When Blue Stars Turn Gold
By: Phyllis Sisson
I became a Gold Star Mom in July 2013, but I’m still trying to figure out this journey of what that means to be a mother who has lost her child.
My son Justin was a calm baby in the womb, usually perfectly happy to just sleep calmly close to my heart. That all changed when he was born six and a half weeks premature, and spent his first weeks in the NICU. That’s when we knew he was a fighter.
Growing up, Justin would always zero in on one particular thing in life, and be so passionate about that one thing. First, it was dinosaurs. Then wolves, pirates, and sunken ships. After that, it was a love of knights, castles, and finally, the military and its history. My own family could trace its military history back to Europe and the Revolutionary War. My father-in-law was a West Point graduate and veteran of both Korea and Vietnam. Having two grandfathers who both served in the military was something Justin admired very much.
It came as no surprise when Justin told us he wanted to be in the Army. I don’t remember how he told us, but it just seemed to be the natural order of his life. It was in his genes, and we supported him.
Justin wanted to attend West Point and follow in the footsteps of his grandfather, Brooks. After doing everything necessary, he was not accepted. Justin was very disappointed, but took it as a challenge to fight for what he wanted. He took an ROTC Scholarship to his dad’s alma mater, Florida State University.
At the end of his freshman year at FSU, Justin chose to give up his ROTC scholarship, and join the Florida National Guard. Much to our dismay, he followed his heart and finished Basic Training in the summer of 2008. A few months later, his National Guard Unit was activated and deployed to Iraq. As a full time student, Justin did not have to go. However, we were surprised to learn that he made the decision to deploy with his unit anyway
We asked Justin, “Why?”
He told us he felt the need to serve, and thought the experience would give him a better idea of what it would be like to lead his fellow soldiers in the future. Just like that, he was off to fight.
When he returned, he received the Bronze Star for his service, which is unusual for a Specialist to receive. He shrugged it off and said he was “just doing his job.”
Justin was commissioned as Second Lieutenant in the U.S. Army in April 2012.
It was a proud moment for us all. He completed Ranger School, Sapper School, Airborne and Assault, and was assigned to the 101st Airborne, 1-506th, 4th BCT at Fort Campbell, Kentucky. This was a dream come true for Justin, as he had always admired the Airborne Unit. He deployed ahead of his unit on April 2, 2013, as part of TORCH, a group sent to light the way in preparation for everyone else to follow. Just like that, he was off to another fight.
My last message to him was sent on June 2, 2013. “I love you. Be safe.” I saw that he had read it.

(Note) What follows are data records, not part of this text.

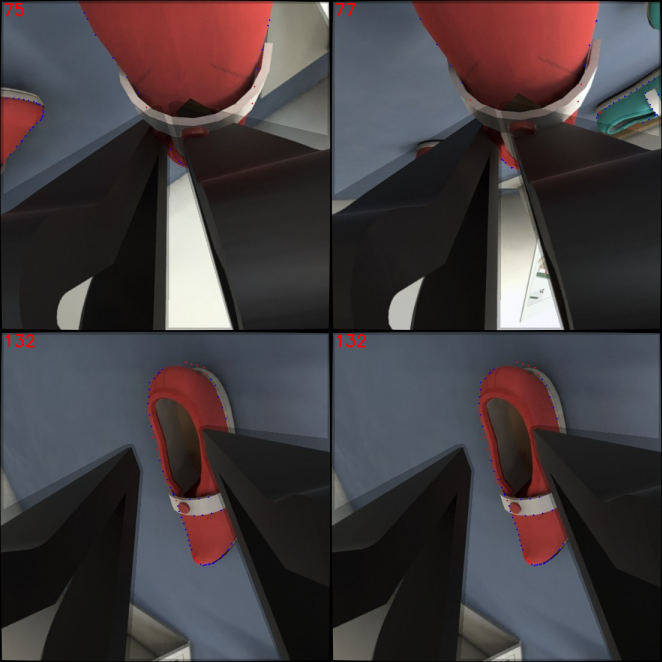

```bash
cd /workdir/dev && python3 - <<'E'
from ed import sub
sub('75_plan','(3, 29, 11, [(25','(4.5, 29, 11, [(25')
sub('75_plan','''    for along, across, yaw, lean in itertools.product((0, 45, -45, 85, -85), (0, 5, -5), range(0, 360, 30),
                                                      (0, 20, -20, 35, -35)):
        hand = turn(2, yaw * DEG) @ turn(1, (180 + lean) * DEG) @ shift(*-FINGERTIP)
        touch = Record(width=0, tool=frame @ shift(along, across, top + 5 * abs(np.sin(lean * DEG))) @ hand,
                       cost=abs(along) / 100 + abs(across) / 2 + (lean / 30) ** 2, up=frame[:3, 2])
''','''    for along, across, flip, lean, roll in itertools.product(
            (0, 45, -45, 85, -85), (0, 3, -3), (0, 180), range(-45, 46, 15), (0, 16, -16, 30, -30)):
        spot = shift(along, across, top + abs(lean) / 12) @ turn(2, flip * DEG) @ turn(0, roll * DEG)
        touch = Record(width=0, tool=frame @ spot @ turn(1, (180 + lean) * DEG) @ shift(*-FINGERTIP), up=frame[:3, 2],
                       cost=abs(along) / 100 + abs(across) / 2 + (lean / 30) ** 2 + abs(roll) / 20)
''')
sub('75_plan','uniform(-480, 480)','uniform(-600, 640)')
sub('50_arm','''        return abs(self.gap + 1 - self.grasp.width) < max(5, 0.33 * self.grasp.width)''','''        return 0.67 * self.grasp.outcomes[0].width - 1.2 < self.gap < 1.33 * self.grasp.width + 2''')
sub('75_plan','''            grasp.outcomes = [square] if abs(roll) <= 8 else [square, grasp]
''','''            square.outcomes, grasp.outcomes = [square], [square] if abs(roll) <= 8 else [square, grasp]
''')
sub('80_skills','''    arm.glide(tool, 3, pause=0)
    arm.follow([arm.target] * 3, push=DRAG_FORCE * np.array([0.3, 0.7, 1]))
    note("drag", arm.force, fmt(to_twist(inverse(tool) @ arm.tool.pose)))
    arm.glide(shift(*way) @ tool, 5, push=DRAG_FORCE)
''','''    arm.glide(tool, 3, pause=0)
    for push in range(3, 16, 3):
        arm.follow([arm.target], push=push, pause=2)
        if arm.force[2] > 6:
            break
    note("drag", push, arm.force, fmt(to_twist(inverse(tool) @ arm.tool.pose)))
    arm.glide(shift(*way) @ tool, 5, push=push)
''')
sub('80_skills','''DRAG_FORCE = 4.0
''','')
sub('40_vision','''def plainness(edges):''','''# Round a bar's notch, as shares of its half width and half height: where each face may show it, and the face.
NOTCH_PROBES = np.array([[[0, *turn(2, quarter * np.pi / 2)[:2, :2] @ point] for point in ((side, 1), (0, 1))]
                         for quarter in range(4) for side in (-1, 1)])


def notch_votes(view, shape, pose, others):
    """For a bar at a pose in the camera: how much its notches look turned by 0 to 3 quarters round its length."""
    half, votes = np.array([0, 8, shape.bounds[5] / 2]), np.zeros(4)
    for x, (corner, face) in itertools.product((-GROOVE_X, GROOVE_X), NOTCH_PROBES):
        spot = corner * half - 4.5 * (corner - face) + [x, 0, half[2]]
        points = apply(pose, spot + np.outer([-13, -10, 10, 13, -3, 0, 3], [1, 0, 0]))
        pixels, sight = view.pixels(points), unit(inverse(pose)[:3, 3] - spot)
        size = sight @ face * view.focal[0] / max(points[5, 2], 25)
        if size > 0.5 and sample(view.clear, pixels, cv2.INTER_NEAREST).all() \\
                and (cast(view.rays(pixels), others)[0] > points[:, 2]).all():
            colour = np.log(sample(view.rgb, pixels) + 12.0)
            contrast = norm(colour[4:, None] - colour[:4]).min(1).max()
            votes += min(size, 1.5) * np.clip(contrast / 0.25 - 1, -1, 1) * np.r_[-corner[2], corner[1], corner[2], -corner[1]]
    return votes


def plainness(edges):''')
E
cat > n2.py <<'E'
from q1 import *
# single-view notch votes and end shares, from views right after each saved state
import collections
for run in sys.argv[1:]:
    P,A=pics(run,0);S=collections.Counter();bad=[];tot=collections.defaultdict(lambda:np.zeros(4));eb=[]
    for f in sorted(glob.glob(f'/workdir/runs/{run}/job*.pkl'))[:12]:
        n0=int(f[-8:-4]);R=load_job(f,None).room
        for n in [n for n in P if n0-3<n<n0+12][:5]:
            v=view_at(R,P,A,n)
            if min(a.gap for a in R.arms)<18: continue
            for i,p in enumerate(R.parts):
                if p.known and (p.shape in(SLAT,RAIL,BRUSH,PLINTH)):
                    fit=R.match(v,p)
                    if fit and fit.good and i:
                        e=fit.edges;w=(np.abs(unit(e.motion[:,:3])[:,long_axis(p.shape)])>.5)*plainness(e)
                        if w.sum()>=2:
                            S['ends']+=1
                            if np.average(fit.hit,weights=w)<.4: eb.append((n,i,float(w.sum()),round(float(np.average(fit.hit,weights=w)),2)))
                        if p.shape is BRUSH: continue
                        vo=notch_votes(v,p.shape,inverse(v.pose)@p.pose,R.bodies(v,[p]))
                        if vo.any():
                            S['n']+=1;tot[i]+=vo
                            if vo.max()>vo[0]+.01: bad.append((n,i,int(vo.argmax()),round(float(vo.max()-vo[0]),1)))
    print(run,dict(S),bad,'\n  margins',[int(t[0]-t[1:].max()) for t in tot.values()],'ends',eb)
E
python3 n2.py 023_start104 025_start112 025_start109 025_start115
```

The next day, on June 3, 2013, Justin was killed in action in Chamkani, Afghanistan. A suicide bomber on a motorbike loaded with an IED went off while Justin was on foot patrol with his platoon. One other soldier in his platoon was killed, several others were injured. Initially, Justin was seriously injured. As medics were working on him, he told them he was fine. He insisted they go take care of his men. He was still fighting.
In the months following Justin’s death, we were contacted by many of his friends, work associates, and complete strangers who have been touched by his death. More have been affected by the way he lived his life and treated his fellow man.
As his mother, I cherish these small glimpses into my son’s life. I am grateful for this, but I am not surprised. I know my son.
One memory I keep close to my heart was an email Justin sent me on Mother’s Day in 2013. Earlier in another conversation, he told me that he had a gift for me, and that he’d mail it as soon as someone came to pick up the mail on their base. Mail pick up happened only once a month.
A month after Justin’s death, his effects began arriving home from Afghanistan. When we had finished going through everything, someone mentioned a jewelry box. I thought it was strange that Justin had taken a jewelry box to Afghanistan with him. It was wrapped in bubble wrap. Inside was a beautiful hand-made wooden box, with a gold carving on top. There was no note with it.
I contacted the mother of Justin’s Captain and asked her if she knew about this box. She responded quickly and said the box was for me, for Mother’s Day. She relayed the story to me from Justin’s Platoon Sergeant – he had been in Gardez, saw the jewelry box, and said, “That would be perfect for my Mom.”
Yes, Justin. It is just perfect.
I think it’s important for people to know the stories of Gold Star Families. Our country has become numb after years of war. Most people ignore what is happening until it happens to them. It’s important for us to remember that our fallen are not just a number on the news. They all had lives, and people who loved them. Their loss stretches across our Nation and causes a ripple effect around the world.
As a Gold Star Mother, I know what has been lost. I know what might have been.
I hope that sharing my story will let another grieving mother know she is not alone. Others have stood in her shoes. We want to be there to support and keep the memory of our children alive.
If you’d like to support our nation’s Gold Star Families as they walk through the unimaginable grief of losing their loved one, your casualty assistance office should be aware of any Military Sponsored Support Groups for Survivors on your installation or in your area.